Brighton, Summer evening, 2001

Posted by Kevin Welch on May 21, 2011
(Previously posted at kevinwelch.com/journals) 

The gulls here make all kinds of different sounds. They chatter and quack and whine and peep and caw like crows. They are constantly in the sky above this balcony and across the quilted blanket of rooftops draping a half-mile down to the sea. You hear them up close and just over there and then beyond and then in concentric layers all the way out to where their songs intermingle with the far off murmur of sirens and motors grinding and whistling on the highway that runs along the beaches, and then back up close, another sound, and it could be the barking of dogs down below somewhere in the ancient narrow lanes or someone’s laughter from a yellow window or a doorway in the shadows just below. It’s restless and ceaseless.

 

It’s all rooftops from this balcony three stories over the lane and facing the sea, and halfway to the sea the onion domes and the spires of the Pavilion, the famous palace of Brighton, rise above the roofs and catch the angled sun beneath the bluest sky I ever saw in England. Across the next lane over, on the roof of the group of flats there, on one of a dozen slender orange chimneys a gull sits up and scratches her head like a dog would, and then settles as if she will maybe lay an egg on top of the chimney cap. And through an open window just below I see a small girl in a little white tank top laying on her bed by the window watching television, a little dark-skinned dark-haired girl of about eight watching something and laying so still in the shifting blue and purple light that I thought she was sleeping, but now I see that she is only watching something.

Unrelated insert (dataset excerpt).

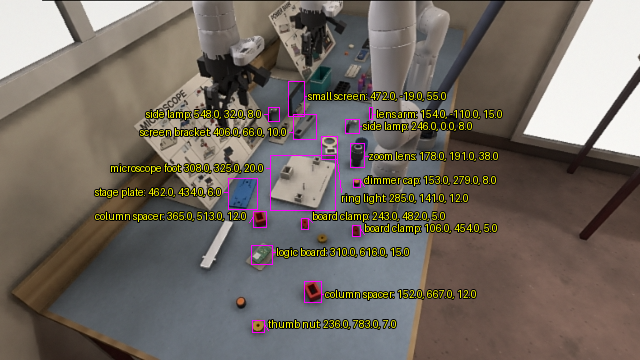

FUN FACTS TO KNOW AND TELL:

0.      The British currency unit known as the guinea equaled 21 shillings, or one pound one shilling. It is no longer in use, and so far no one around here has been able to tell me why it ever was.

0.      The British use the mile, not the kilometer. However, the British mile does not equal the U.S. mile. That’s all I know tonight about that.

0.      Guinness For Strength…..Guinness for Flatulence

0.      Celsius converted to Fahrenheit: take the (Cx9 divided by 5) +32. And then you will still be only close.

0.      If, in the preceding paragraphs I didn’t use the word “whimper” in describing these sea gulls, I should have.

 

Late at night from the same balcony:

The aforementioned domes and spirals of the Royal Pavilion are now vividly illuminated from massive floodlights from the grounds below. The rooftops between us are dark now, though some of the fronts and walls are also lit from below, from streetlights, porch lights, pub signs, what have you. But the spires gleam. The thing is, sometimes I look up from this page and see little stars hovering much too low, and then they seem like little UFOs because they are glowing and moving in a funny way, and then you can see that they are sea gulls whose belly’s and wings are lit up from below, from the floodlights and street lights, and they are so bright in this dark sky and so unnatural.

And now that all is so much quieter in the town you can hear finally the surf, and amidst and above the surf the far off sound of wheels on the motorway, and still the call of the relentless gulls.

 

Later still:

Now it is so late that there is no sound over the city itself, even the birds are quiet. The city is a still life, with yellow lights in straight lines down the sea coastal boulevards and yellow lights from certain windows, and the faint glow of the street on far off building faces, and all else in shadow and everything is still. Beyond the city the highway still hums and wheezes, sighs with tires flying, moans with trucks and busses, far off and mingling with the easy breathing of the Atlantic.

And I’m still here as usual.

The birds still come over, but far fewer than before, the raiders, the ones who choose the hours when life is upside down to do their hunting, or maybe they’re still hungry, but anyway, just as I close my eyes they can be heard in a chorus sailing over this roof, and I can’t keep writing about them because they won’t sleep and I’m so tired. But listen, they sound sometimes like dolphins and whales. Ever wonder why?

 

4 Responses to Brighton, Summer evening, 2001

  1. Kathy

    I love how you write … and the way you think … and the way you describe. And I love that you share it. Thanks Mister.

  2. Leanna

    You’ve penned a lovely painting. I enjoyed every word.

  3. Catherine Todd

    2nd career waiting in the wings… here comes that journal all along. With wings. Excellent. Looking forward to more.

  4. Gigi N.

    Lovely, evocative writing. And you mentioned on one of your other entries that you were thinking of writing a book. I’ll line up to buy that one.